FITNESS

God Fucking Damn It: Our Girlfriend Is Ahead Of Us On The Peloton Leaderboard

Oh my God, no, no, no, no, no, no. This cannot be happening right now.

Why did we ask our girlfriend to take this dumb class together? Yeah, we thought it might be nice, but we never expected something like this to happen. This can’t be real.

How are we possibly so far below her? We’re cycling this dumb bike as fast as we possibly can, and she’s still over 100 places ahead of us. This was a horrible idea.
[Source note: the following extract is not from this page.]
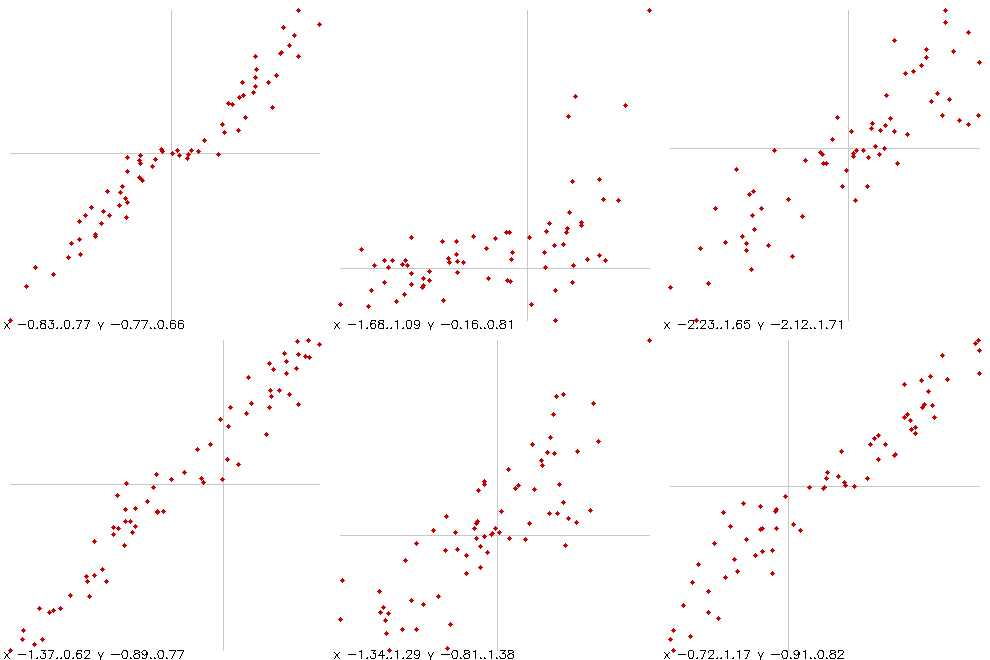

For fuck’s sake, look at all those high-fives she’s receiving now. She’s never gonna let this go. Maybe if we catch up to her a little, she won’t say anything about it after class? God damn it, if we pedal this thing any harder, we’re gonna end up in the emergency room.

FUCK — the instructor just gave her a shout out. This can’t be happening. Please, let us wake up from this nightmare. How is her power output still so high? Maybe she hacked the system or something? No, that can’t be it, she’s way too dumb to figure that out. Maybe she got someone super fit to pedal for her?

She’s gonna be talking about this for the next year. Can we go back in time and punch ourselves in the face for ever having an idea this dumb?

Look, to be completely honest, we thought we’d end up about 25-50 places ahead of her, then she’d compliment us on how strong we are, then it would all be over with and we could go get some brunch or something. This was not how it was supposed to go.

That was brutal. If we don’t break up with her, remind us never to do that again.